Driving back from a funeral, the spouse spotted a flatbed moving a forklift-type device bearing the logo “mytoolsrental.com.” She said that sounded like a gay prostitute. She, of course, was not thinking of a conventional definition of “tool” but its slang as synonym for the male sexual organ. Her comment made me think about the many terms for “penis” but also how often that slang has been turned into a derogation. He is a “tool” or a “dick.” Some such terms seem to have lost their origins as a genital description and live on only as deprecatory or belittling terms—think “dork” or maybe even “prick.”
I can’t document this, but men most likely originated the slang words for penis, as they probably also did for the many terms for the female genitalia. However, men of a certain sort were also the ones who expanded sexual slang into words of derogation. I wondered why the testosterone-fueled who might brag about their sexual prowess and organs would turn terms for their proudly possessed penis into something that was meant to be an insulting description.
The spouse responded that not all penis equivalents are used to demean and cited “willy,” which always seems slightly humorous. I then thought of the neutral-sounding “Johnson,” and cock sometimes seems to be a praiseworthy term. And surely there must be others that aren’t derogatory. (Surely you, too, have such meaningful conversations with your partner.)
At first I thought, a comparable female term to the male ones is “cunt.” She has a cunt, or she is a cunt. But “cunt” is always harsher than the male terms. “He is a dick” is not a compliment, but it is only slightly risqué in my polite circles where “She is a cunt” is strictly off limits. “He is a prick” refers to behavior. “She is a cunt” might be triggered by behavior, but it is not simply describing conduct. It is misogynistic. “You’re a cunt” seems to be saying “You are only a cunt. You are only a woman and women are only cunts.” It tries to reduce a woman from a person to her sexual organ, and that organ, that woman, is only for fucking.
There are, of course, perhaps as many terms for female genitalia as for male ones, but perhaps the only other one that has become a derogation is “pussy.” While the derogatory “cunt” is just used for women, the “pussy” is invariably used to describe a man meaning he has some stereotypical female characteristics, such as lacking daring. If a male term is applied to a woman—she is a “dick” or “prick”—it does not so much imply some stereotypical male characteristic as it unsexes the woman and means she has the nongendered characteristics of a jerk.

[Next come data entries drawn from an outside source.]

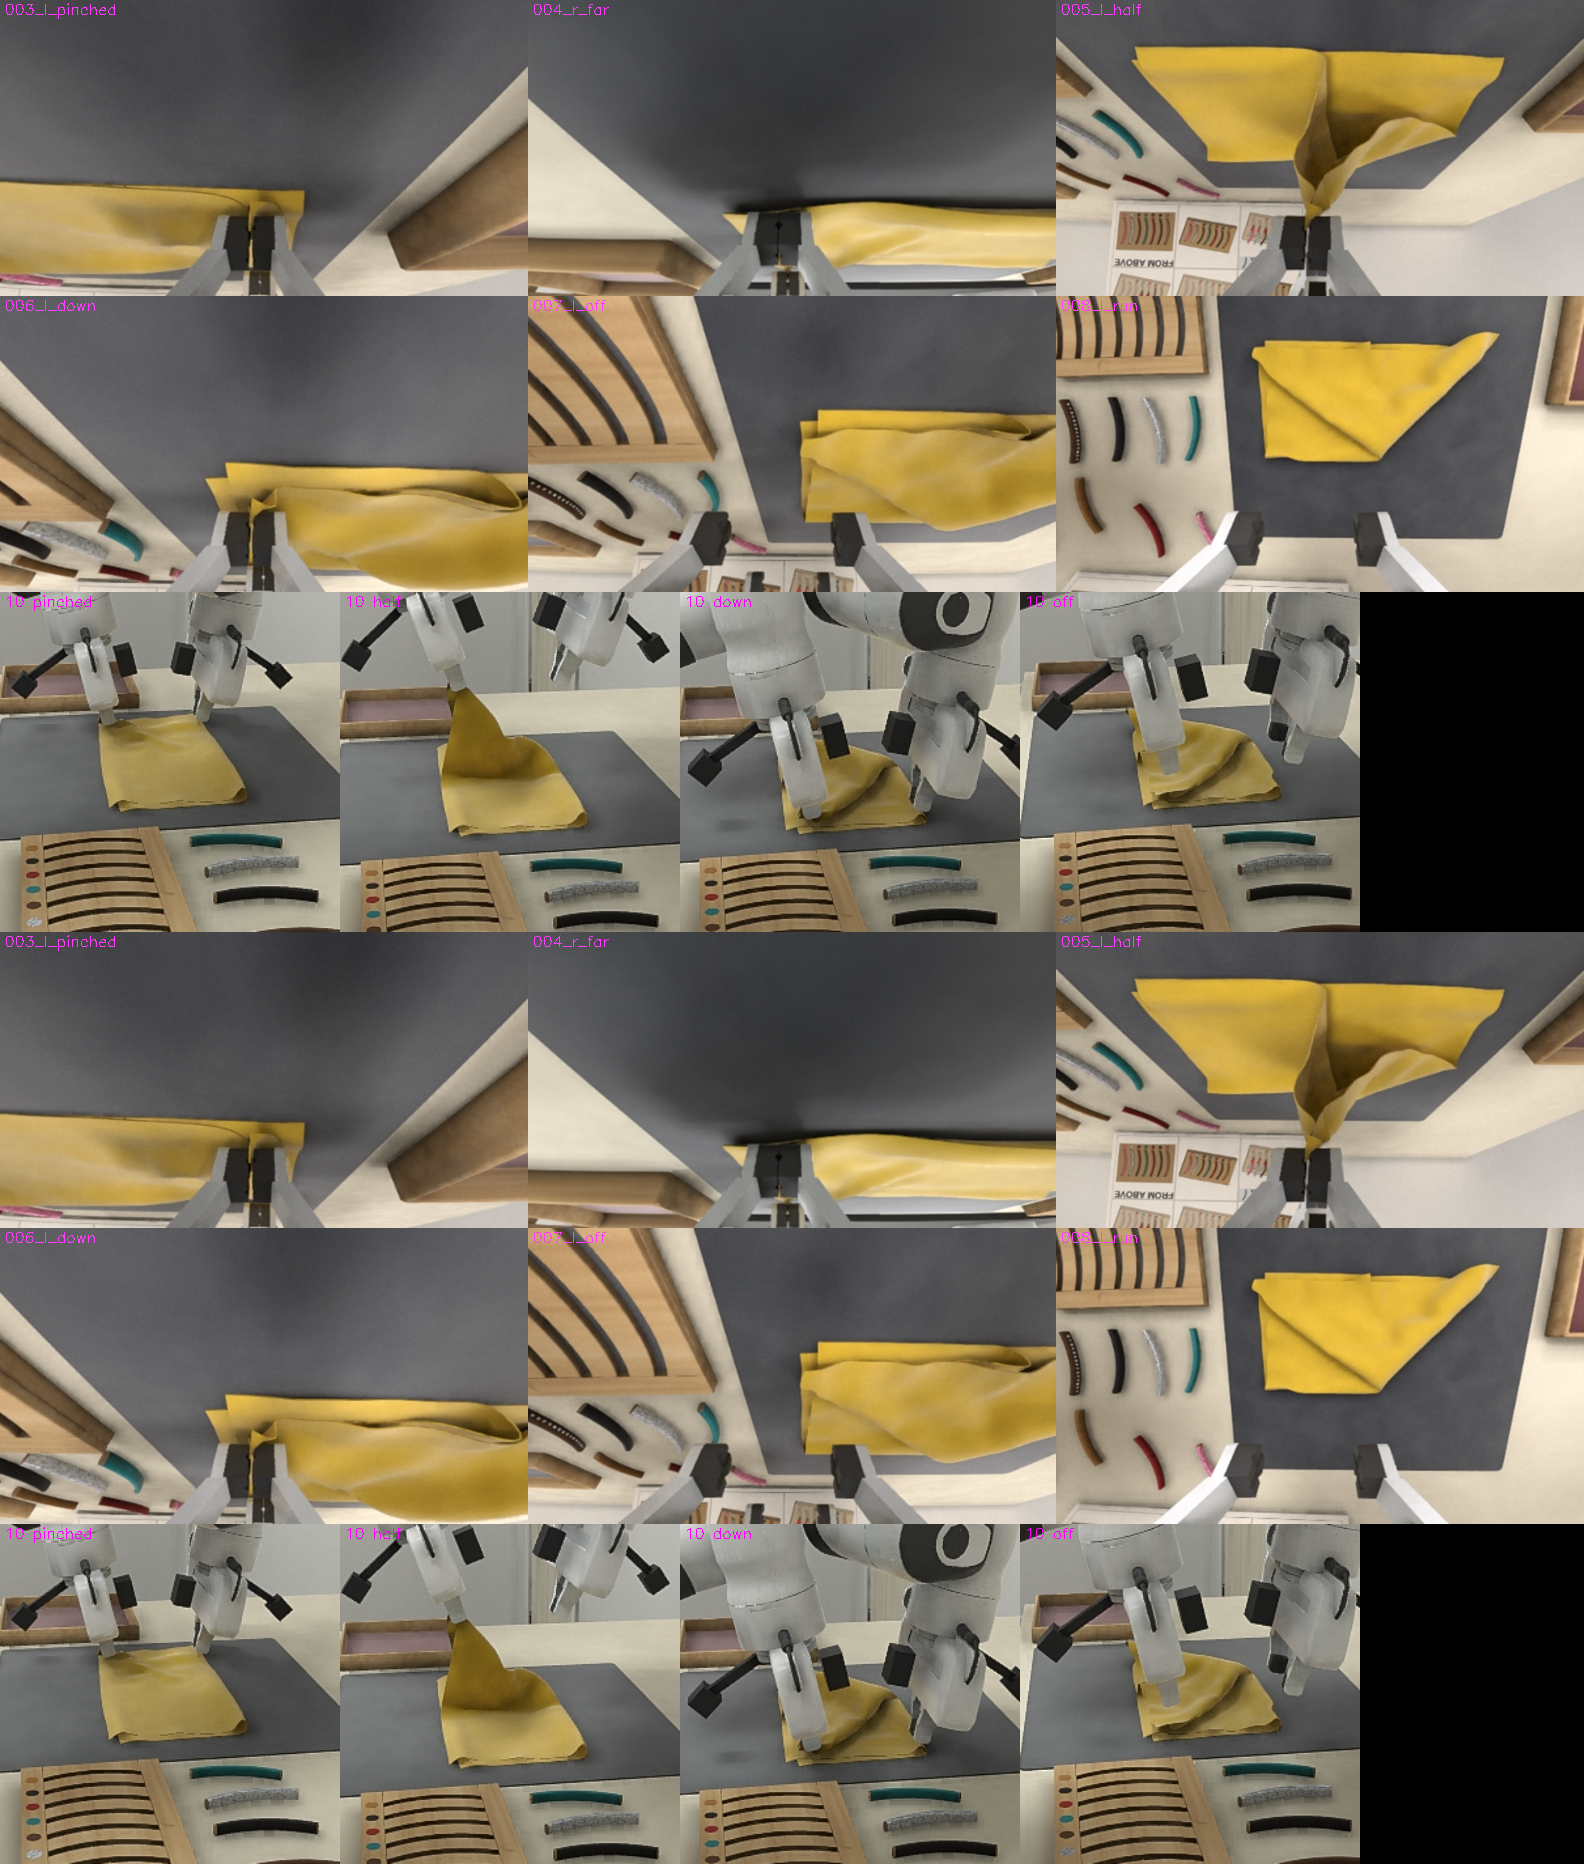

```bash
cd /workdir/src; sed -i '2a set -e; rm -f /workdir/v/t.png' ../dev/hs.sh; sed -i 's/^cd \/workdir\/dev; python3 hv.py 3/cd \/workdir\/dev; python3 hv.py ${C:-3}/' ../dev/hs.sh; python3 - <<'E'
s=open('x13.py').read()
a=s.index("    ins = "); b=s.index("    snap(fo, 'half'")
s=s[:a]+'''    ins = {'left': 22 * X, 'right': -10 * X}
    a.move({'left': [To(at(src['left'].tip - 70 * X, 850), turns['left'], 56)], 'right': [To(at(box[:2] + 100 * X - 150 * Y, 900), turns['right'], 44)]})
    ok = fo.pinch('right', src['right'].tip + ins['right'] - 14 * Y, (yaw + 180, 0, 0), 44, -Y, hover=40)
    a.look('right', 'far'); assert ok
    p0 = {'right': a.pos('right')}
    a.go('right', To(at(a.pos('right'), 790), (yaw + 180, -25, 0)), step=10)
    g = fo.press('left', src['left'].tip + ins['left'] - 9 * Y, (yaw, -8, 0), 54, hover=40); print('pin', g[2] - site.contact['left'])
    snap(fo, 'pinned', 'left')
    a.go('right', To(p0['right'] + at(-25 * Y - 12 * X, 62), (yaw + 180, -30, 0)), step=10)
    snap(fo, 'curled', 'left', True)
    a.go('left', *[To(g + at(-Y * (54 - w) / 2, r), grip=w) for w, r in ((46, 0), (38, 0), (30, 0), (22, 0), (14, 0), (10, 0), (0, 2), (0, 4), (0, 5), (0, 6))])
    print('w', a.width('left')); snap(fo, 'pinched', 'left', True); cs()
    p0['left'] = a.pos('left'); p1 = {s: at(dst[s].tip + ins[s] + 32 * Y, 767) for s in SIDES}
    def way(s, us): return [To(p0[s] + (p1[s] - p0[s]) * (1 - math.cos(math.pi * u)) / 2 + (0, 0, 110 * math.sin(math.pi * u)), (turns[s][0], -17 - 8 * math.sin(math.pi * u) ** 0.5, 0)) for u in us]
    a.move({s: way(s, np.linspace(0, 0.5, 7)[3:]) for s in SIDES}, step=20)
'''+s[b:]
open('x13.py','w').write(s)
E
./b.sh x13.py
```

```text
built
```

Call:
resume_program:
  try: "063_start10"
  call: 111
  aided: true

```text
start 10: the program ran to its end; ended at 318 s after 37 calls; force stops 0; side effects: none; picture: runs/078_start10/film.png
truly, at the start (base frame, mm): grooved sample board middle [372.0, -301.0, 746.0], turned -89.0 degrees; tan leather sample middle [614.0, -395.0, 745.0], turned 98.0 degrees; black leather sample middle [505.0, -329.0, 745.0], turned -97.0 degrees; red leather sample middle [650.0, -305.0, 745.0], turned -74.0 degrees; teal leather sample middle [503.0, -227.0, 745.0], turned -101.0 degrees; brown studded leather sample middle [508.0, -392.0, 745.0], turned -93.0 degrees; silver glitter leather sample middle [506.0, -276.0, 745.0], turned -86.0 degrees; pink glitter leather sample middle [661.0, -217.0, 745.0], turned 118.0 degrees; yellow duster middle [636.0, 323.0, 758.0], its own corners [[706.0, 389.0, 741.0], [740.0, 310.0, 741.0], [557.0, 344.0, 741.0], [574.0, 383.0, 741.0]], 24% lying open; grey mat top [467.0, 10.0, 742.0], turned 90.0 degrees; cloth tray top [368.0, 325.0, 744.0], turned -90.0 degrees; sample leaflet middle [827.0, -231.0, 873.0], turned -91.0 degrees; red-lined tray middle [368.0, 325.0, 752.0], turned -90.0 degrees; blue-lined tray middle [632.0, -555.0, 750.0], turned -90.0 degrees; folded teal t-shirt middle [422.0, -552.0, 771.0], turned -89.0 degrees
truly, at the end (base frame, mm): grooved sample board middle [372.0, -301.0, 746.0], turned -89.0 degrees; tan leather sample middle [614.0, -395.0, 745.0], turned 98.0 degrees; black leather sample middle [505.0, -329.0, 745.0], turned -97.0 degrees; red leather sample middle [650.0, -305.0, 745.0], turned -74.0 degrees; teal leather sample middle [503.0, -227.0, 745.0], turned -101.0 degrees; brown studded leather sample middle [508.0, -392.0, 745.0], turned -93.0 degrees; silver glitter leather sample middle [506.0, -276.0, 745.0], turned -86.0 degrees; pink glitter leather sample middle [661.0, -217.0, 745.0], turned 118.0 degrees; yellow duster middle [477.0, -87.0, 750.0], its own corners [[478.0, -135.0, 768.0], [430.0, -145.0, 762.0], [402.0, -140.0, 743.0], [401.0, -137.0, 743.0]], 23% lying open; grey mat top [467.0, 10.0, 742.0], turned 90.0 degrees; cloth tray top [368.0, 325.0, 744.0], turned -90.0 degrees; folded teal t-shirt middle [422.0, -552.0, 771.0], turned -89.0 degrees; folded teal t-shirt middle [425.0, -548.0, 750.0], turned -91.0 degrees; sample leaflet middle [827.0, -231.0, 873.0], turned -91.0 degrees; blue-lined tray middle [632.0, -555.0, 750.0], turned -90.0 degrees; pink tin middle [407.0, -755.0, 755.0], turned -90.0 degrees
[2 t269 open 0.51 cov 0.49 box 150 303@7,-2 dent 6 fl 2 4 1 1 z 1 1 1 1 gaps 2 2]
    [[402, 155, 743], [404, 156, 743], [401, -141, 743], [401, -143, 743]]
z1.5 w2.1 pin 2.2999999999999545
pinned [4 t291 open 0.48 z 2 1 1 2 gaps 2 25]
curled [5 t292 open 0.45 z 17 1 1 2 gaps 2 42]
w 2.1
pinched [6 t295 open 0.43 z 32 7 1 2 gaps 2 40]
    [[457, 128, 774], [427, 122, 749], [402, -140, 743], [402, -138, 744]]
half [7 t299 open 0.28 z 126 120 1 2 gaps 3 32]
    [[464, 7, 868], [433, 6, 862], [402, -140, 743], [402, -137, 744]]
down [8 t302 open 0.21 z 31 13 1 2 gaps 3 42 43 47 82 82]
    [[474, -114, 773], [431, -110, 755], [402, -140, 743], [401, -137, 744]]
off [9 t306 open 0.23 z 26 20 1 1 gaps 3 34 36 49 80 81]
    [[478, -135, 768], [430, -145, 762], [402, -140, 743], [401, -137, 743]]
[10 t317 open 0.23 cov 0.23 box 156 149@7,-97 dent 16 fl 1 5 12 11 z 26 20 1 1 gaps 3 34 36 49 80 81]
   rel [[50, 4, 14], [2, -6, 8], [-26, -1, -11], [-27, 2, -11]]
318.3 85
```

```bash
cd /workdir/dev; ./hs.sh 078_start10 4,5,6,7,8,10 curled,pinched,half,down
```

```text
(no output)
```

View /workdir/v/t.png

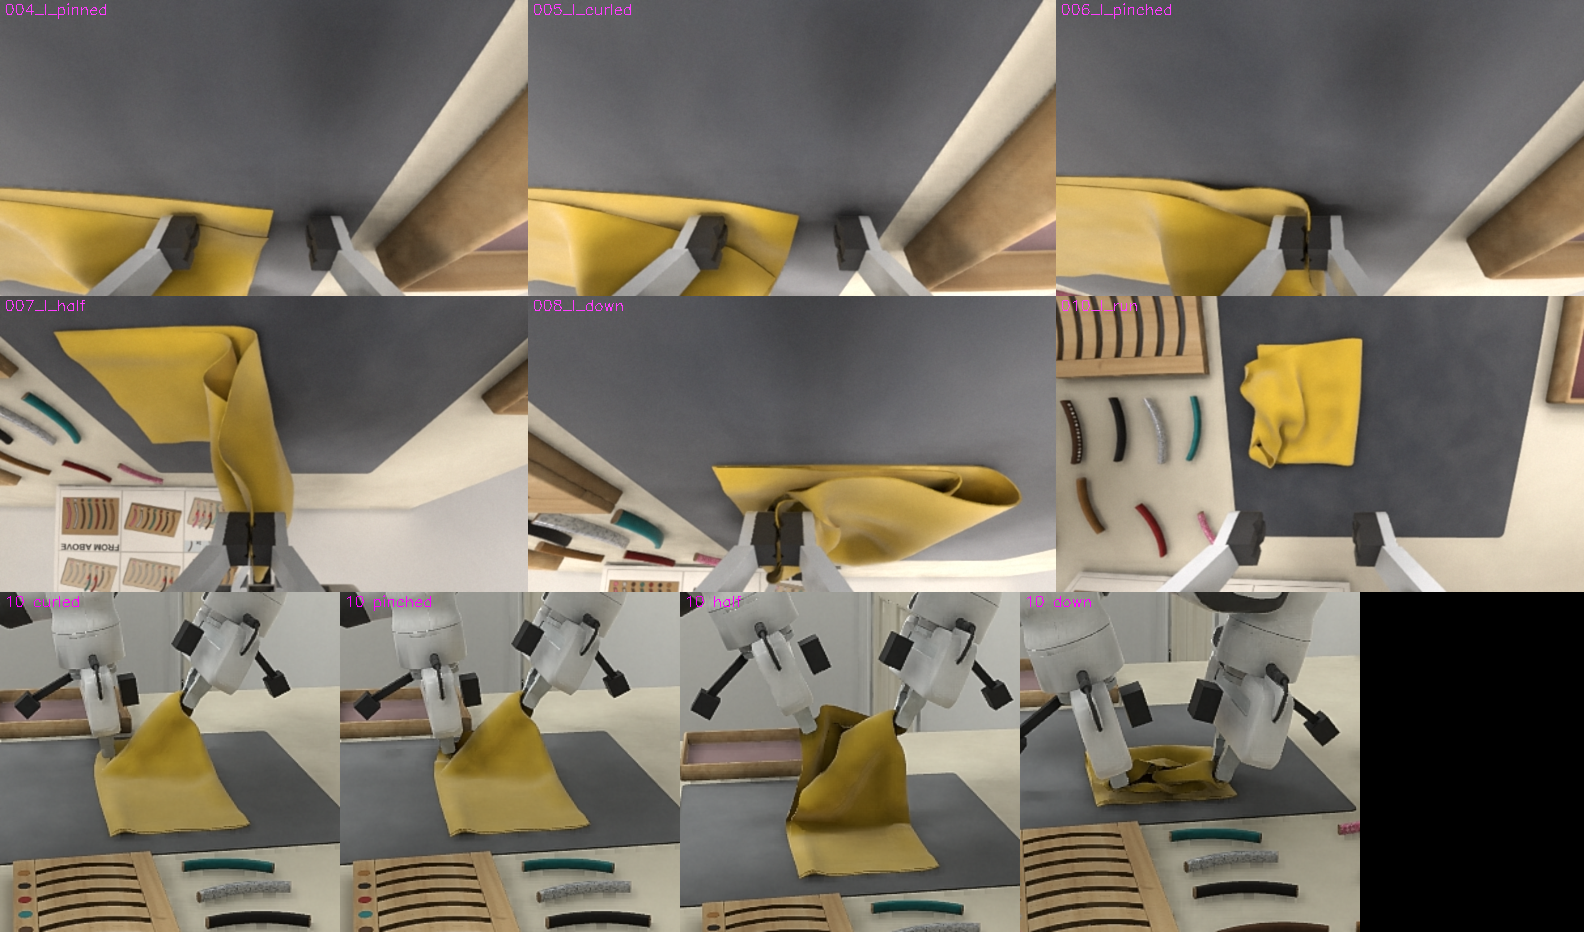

And I can’t help but feel that men have transformed the slang terms for their sexual organ into derogations out of a certain insecurity, knowing that somehow a penis, perhaps especially an erect one, is always somehow ridiculous and vulnerable. (“Boner,” I almost forgot “boner.” It, of course, is an erection, but it is also a blunder, a giant mistake. Perhaps the second comes from the first. I have been told that young males sometimes have gotten a boner at an inopportune time—during a school assembly, a glimpse of a friend’s mother’s breast, etc. In other words, the boner was a boner. On the other hand, a bone-headed person makes boners. I think I need a linquist.)
I would like to draw some deep meaning from these ramblings, but I don’t have one.